The veteran coach loves to keep his players curious as to what’s coming next. He loves to enliven meetings, film studies, locker-room talks and just about everything around the actual football.

The coach also has stated this week he wants to re-sign Williams after his contract ends with this season. Williams is in the final season of the three-year, $63 million deal the New York Giants gave him before the 2021 season. He got that months after he ended an 11 1/2-sack season for the Giants in 2020. The Seahawks inherited that ending contract Monday in their trade with New York for Williams.

So Carroll called Williams down Wednesday to the front of the main auditorium at the team facility. He had the new 6-foot-5, 300-plus-pound defensive lineman grab a basketball.

Motioning to the regulation basketball hoop Carroll had bolted into the floor of the meeting room when he first took over the team 13 years ago, the coach told Williams he was now in a shooting contest.

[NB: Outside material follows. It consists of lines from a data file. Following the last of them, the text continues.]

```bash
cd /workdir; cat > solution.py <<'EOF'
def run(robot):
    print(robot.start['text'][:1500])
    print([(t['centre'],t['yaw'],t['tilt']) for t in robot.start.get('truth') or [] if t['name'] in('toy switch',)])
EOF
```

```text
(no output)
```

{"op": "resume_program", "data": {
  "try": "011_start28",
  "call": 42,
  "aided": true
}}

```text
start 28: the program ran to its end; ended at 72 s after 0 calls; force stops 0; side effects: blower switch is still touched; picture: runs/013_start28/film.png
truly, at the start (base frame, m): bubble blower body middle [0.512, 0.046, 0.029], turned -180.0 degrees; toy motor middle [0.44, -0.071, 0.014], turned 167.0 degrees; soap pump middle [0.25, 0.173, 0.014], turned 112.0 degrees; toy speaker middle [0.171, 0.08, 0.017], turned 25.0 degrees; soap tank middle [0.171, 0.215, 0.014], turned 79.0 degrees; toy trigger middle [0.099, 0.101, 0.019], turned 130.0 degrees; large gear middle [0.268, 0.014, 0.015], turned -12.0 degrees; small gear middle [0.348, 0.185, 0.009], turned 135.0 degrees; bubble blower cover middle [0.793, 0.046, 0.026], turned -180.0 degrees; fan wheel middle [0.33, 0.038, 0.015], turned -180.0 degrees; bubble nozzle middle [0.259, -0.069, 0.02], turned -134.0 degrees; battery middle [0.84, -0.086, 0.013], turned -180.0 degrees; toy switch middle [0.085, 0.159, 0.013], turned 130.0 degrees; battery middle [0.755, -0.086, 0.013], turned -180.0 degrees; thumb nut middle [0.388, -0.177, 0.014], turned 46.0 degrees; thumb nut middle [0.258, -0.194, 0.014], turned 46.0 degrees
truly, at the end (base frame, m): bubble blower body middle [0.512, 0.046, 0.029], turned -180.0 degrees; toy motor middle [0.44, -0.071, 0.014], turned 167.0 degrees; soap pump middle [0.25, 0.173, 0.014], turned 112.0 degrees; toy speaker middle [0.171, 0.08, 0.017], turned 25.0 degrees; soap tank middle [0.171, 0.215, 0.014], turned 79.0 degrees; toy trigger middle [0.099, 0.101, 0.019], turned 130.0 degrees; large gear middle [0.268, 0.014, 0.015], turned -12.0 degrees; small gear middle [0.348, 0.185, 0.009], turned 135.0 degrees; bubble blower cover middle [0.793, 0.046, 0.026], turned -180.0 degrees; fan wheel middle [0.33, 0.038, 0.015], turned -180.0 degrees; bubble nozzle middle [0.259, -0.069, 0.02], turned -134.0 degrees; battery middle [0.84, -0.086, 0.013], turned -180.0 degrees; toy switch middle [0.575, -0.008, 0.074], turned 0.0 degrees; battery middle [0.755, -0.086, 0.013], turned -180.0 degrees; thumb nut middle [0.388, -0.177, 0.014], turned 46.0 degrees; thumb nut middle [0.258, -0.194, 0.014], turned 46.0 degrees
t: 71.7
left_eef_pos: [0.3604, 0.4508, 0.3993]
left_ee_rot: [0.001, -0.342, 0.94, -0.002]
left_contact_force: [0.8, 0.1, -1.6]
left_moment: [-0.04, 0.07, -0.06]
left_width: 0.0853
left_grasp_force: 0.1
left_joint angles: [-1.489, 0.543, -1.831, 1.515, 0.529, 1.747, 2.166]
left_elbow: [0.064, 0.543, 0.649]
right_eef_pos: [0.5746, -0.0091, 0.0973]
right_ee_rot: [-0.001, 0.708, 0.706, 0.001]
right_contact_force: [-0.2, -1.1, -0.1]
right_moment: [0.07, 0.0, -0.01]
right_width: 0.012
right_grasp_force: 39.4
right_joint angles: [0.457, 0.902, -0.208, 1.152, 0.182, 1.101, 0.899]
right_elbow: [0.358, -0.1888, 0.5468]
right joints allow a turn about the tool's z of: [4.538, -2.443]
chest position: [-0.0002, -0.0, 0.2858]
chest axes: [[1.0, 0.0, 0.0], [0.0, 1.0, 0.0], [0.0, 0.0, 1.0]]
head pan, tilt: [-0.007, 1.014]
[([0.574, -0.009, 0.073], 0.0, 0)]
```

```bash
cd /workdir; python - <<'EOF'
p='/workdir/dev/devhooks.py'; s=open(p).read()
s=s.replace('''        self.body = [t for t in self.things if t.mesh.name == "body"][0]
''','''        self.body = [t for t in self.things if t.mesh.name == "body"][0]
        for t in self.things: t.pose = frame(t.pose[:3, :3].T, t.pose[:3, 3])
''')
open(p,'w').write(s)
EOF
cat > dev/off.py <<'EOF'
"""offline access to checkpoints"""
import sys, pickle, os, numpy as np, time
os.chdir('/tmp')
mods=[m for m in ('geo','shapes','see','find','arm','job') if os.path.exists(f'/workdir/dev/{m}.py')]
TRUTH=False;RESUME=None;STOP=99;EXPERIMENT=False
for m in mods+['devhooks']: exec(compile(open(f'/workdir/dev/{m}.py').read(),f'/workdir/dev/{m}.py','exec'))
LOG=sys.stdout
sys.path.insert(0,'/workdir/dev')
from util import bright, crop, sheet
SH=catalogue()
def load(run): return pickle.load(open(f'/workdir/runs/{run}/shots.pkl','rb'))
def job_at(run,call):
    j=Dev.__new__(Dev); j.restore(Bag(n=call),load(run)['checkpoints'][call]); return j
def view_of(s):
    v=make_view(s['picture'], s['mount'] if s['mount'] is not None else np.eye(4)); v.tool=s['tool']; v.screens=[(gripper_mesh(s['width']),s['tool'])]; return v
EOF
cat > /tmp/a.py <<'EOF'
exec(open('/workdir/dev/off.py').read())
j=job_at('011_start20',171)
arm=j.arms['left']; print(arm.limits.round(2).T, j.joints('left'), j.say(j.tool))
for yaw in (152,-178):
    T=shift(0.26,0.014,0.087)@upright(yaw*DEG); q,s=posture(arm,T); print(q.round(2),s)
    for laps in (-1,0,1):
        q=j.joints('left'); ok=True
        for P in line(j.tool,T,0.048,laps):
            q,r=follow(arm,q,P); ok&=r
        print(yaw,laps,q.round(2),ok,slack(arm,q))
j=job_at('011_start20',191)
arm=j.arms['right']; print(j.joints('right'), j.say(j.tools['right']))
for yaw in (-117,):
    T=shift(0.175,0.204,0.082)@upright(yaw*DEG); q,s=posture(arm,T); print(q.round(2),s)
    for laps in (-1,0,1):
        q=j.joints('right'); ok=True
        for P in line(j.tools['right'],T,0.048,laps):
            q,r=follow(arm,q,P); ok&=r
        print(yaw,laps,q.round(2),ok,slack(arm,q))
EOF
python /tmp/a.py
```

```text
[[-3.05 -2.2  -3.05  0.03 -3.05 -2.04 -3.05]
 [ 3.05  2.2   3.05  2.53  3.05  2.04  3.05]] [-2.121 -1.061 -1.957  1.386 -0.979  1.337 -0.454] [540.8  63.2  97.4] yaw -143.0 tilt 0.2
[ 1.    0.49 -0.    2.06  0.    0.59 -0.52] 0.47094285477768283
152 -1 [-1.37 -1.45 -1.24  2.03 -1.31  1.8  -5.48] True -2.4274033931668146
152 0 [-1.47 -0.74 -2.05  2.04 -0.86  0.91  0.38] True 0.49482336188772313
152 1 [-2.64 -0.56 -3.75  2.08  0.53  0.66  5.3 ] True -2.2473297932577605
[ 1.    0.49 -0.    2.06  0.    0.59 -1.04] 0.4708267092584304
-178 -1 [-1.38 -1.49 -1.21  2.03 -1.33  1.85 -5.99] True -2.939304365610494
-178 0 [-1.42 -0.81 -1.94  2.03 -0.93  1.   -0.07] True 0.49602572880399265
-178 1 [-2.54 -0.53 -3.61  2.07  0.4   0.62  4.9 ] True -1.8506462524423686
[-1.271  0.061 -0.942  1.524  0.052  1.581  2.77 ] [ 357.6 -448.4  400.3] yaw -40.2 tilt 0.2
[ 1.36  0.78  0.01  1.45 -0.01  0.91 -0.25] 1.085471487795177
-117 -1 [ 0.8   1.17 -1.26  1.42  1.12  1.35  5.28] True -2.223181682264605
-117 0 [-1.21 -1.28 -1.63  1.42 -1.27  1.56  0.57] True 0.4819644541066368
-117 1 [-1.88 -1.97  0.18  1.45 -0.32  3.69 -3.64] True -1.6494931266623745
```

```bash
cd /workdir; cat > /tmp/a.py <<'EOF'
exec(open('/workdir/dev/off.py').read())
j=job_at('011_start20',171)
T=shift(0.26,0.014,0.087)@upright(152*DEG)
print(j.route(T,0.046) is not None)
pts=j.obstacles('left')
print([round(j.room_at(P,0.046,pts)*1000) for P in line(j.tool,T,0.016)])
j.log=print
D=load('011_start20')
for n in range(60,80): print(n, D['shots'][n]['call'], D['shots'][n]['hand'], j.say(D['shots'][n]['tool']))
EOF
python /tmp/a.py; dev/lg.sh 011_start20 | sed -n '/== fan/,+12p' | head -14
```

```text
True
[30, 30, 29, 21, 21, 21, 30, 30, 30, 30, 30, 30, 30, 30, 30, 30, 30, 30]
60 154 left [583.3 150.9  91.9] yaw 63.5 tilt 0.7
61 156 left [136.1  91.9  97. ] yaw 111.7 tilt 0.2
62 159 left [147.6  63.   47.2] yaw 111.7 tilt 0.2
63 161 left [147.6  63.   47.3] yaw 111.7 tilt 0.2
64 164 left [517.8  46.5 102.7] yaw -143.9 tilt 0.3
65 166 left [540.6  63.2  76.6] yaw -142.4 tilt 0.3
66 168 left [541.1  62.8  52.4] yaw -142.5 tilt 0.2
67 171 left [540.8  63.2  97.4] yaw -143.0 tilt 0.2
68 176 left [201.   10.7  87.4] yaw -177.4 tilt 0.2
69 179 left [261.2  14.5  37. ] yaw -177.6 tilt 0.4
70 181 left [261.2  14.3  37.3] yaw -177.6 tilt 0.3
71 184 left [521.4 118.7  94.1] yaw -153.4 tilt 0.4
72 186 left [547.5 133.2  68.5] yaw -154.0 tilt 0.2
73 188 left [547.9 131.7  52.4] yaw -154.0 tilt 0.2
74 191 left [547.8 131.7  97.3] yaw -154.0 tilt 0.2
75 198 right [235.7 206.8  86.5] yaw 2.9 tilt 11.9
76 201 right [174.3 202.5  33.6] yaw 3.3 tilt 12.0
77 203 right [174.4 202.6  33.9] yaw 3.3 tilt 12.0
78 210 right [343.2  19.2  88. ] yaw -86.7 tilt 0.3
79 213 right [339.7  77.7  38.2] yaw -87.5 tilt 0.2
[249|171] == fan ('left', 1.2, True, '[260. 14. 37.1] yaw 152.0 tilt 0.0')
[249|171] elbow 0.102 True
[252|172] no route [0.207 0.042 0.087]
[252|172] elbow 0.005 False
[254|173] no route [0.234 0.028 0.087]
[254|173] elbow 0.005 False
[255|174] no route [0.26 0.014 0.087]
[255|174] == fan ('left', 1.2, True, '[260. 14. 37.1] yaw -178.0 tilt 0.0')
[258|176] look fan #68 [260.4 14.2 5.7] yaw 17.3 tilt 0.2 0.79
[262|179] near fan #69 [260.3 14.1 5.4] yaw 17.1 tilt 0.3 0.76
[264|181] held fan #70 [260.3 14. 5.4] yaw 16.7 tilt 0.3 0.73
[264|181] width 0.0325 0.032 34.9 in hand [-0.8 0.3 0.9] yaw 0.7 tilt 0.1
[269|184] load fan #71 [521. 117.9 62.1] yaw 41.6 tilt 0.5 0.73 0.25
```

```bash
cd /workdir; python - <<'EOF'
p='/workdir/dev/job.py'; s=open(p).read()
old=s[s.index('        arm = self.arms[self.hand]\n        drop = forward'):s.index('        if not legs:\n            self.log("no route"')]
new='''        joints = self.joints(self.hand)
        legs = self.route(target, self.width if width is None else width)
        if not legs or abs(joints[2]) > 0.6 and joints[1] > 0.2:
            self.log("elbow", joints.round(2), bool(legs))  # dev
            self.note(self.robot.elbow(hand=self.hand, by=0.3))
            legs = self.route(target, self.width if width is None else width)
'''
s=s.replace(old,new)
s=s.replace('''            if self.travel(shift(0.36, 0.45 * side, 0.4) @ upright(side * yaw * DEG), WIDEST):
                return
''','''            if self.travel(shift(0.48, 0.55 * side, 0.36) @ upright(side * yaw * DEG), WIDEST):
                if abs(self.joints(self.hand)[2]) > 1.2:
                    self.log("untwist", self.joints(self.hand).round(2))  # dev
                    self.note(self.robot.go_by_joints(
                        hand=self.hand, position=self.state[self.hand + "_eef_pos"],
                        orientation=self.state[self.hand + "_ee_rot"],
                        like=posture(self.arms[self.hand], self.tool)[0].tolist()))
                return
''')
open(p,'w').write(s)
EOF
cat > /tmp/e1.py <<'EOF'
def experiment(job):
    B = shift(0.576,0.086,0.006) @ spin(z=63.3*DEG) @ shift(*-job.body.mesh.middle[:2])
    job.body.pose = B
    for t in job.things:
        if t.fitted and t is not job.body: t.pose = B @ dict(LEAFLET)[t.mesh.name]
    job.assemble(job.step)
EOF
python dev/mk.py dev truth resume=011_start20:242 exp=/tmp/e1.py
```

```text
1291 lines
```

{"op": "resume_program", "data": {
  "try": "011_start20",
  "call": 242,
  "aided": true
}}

Carroll didn’t pick just any opponent for Williams. He had him shoot against rookie guard Anthony Bradford.

When the Seahawks routed the Giants in the New Jersey Meadowlands Oct. 2, Bradford, playing right guard for Seattle, got into a scuffle with Williams at the end of a 1-yard touchdown run by the Seahawks’ Kenneth Walker. Officials called offsetting penalties on Bradford and Williams, for unnecessary roughness.

“It was nothing, really. Just some shovin’,” Bradford said with a chuckle Wednesday.

Still, Carroll didn’t want any hard feelings to linger between the Seahawks’ newest, prized defensive lineman and the rookie guard. So, they shot hoops in the meeting.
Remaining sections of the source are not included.